После разговора с отцом он переоделся. На нем теперь была рабочая одежда из вылинявшей грубой хлопчатобумажной ткани и поношенная рубаха из шотландки. Он подошел к луже brea и бросил лопату. Ухватившись обеими руками за кирку, он поднял ее над головой и с силой погрузил в поросшую сорняками землю.

Вынув кирку, он проговорил вслух:

— Давай работай!

Это было нечто вроде заклинания, которое произносилось всегда перед началом бурения на новом месте.

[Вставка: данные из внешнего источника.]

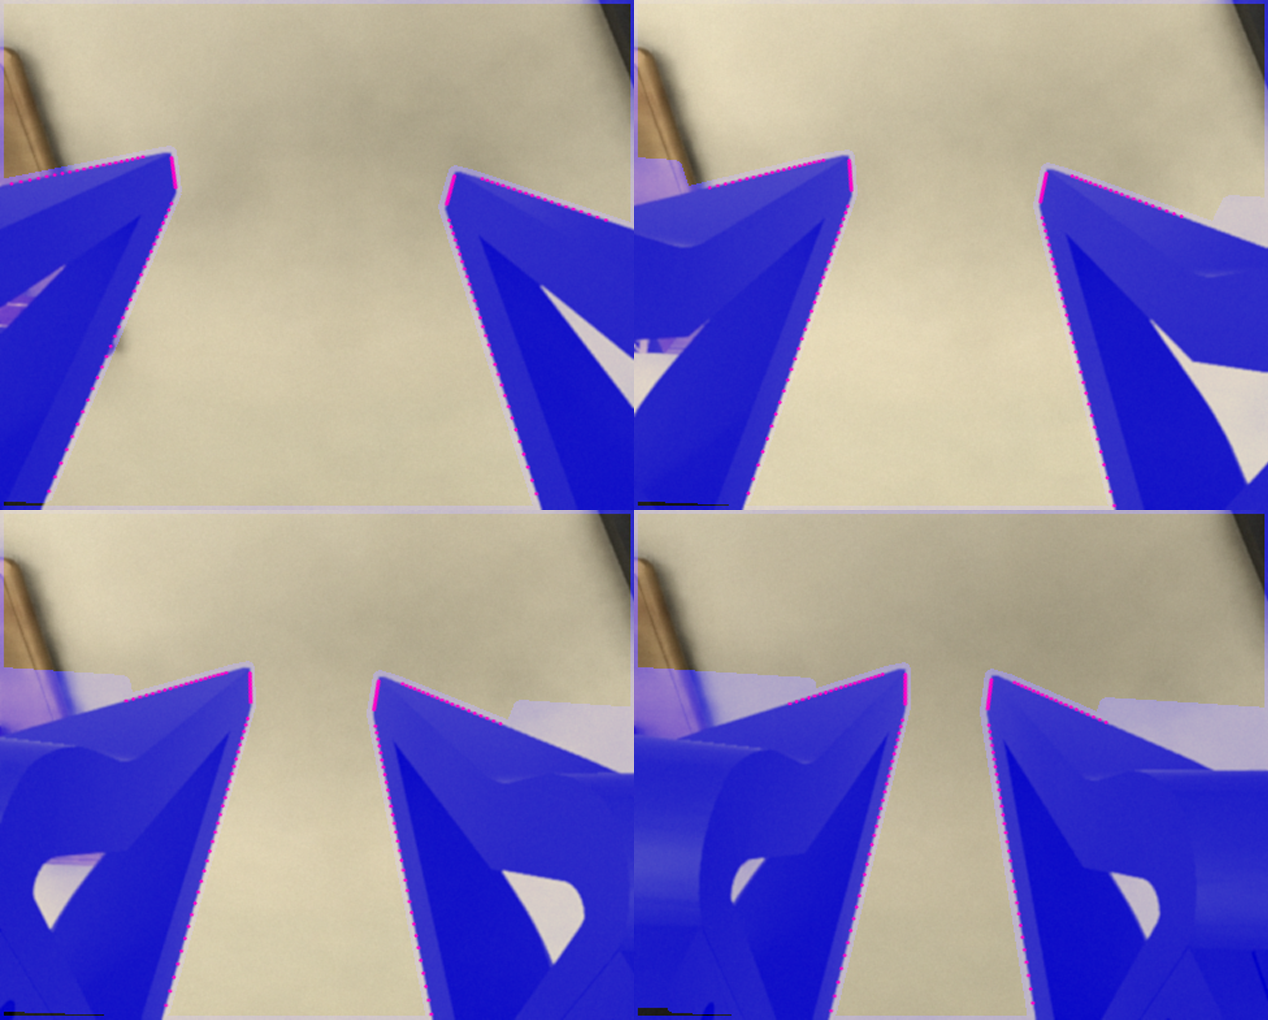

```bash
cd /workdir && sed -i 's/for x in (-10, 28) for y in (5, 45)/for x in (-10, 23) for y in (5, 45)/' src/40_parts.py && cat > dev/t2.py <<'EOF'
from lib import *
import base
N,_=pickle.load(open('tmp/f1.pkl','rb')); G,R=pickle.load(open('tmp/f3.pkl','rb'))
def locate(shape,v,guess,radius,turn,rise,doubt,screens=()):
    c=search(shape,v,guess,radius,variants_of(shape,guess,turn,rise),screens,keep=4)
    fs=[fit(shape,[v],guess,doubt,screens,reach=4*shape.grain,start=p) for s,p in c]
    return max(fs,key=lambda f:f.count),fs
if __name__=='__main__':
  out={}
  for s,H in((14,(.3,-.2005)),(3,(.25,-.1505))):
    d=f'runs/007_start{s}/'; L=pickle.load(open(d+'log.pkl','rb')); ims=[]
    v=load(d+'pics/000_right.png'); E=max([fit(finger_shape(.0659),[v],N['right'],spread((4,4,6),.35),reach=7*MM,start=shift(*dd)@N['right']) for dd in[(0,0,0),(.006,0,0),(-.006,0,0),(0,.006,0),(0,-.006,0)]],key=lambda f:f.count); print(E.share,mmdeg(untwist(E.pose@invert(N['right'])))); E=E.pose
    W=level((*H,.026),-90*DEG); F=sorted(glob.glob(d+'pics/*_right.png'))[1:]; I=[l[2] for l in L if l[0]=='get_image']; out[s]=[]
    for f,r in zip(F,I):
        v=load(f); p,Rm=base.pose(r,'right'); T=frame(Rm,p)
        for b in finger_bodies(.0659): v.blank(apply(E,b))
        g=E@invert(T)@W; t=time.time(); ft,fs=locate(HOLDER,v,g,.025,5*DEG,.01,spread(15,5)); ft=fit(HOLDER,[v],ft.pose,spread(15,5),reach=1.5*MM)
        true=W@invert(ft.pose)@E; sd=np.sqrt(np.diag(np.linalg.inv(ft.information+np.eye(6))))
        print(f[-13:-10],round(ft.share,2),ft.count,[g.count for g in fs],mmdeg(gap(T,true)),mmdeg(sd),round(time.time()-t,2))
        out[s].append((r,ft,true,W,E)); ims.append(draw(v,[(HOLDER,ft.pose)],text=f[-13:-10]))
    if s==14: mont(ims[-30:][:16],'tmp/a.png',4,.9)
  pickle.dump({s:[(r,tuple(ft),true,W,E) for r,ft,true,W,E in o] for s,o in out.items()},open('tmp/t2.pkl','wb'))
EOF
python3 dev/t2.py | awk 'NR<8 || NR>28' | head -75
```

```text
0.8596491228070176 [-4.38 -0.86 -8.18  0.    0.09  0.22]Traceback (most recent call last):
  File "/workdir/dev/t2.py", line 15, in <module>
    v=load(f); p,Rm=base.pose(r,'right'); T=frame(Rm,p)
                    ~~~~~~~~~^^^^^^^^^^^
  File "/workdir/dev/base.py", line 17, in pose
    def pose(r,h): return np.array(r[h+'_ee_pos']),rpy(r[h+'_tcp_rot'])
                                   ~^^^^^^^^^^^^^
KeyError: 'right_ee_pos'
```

Откинув назад бородатую голову, он расхохотался. Это был радостный смех человека, который не думал в ту минуту о том, что ему в кратчайший срок, до приезда Бада и Амелии, необходимо достичь величия, выкопать глубокий колодец и достать оттуда состояние. Три-Вэ рассмеялся, потому что делал то, к чему был склонен по своей природе. Он намеревался открыть то, чего не видел еще ни один человек, открыть неизведанное. Он приступил к акту творчества.

6

Дождь-«саранча», как жители Лос-Анджелеса издавна называли теплые перемежающиеся весенние ливни, начался утром 5 апреля, в день, когда Юта родила мальчика. Она не доносила его несколько недель, но малыш весил больше восьми фунтов. Родильные муки у Юты, как и ее ярость, протекали бурно, но недолго. Она кричала, обливалась потом, рвала бархатные веревки, которые донья Эсперанца привязала в ногах кровати. Потом Юта издала еще один животный вопль, и донья Эсперанца, которая приняла в своей жизни множество новорожденных, на этот раз держала в руках своего первого внука.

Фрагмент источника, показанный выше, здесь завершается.